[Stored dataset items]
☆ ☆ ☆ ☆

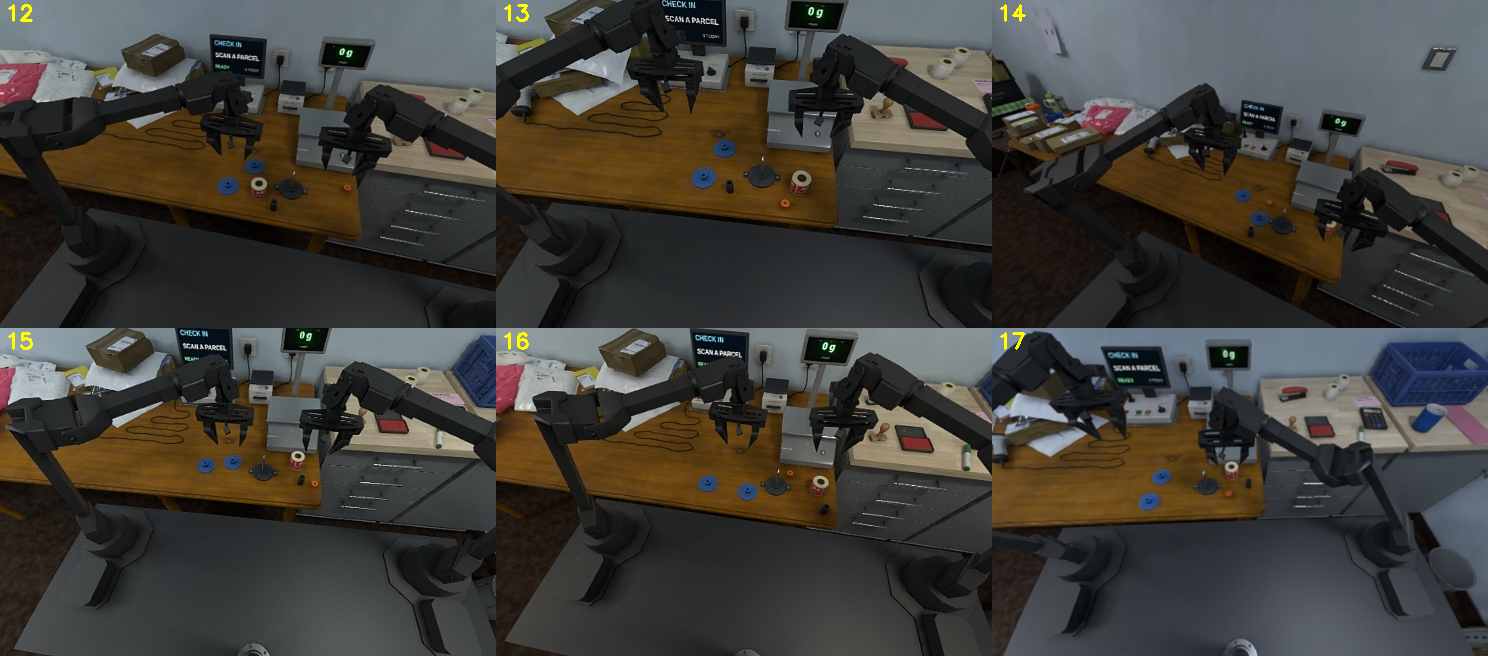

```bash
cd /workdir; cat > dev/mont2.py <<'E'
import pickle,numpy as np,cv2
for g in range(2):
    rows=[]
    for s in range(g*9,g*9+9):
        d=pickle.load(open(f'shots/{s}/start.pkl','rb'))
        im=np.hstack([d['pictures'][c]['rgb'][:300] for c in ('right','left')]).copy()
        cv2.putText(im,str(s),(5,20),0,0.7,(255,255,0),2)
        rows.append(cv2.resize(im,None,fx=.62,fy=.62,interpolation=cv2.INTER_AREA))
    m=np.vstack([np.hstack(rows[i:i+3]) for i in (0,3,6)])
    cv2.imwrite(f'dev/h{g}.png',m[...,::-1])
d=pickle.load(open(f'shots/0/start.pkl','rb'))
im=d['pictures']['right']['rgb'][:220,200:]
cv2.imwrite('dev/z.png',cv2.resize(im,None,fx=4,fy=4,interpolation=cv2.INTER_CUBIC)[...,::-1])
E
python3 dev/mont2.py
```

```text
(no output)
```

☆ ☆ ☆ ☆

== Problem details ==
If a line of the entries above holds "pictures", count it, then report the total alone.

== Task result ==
2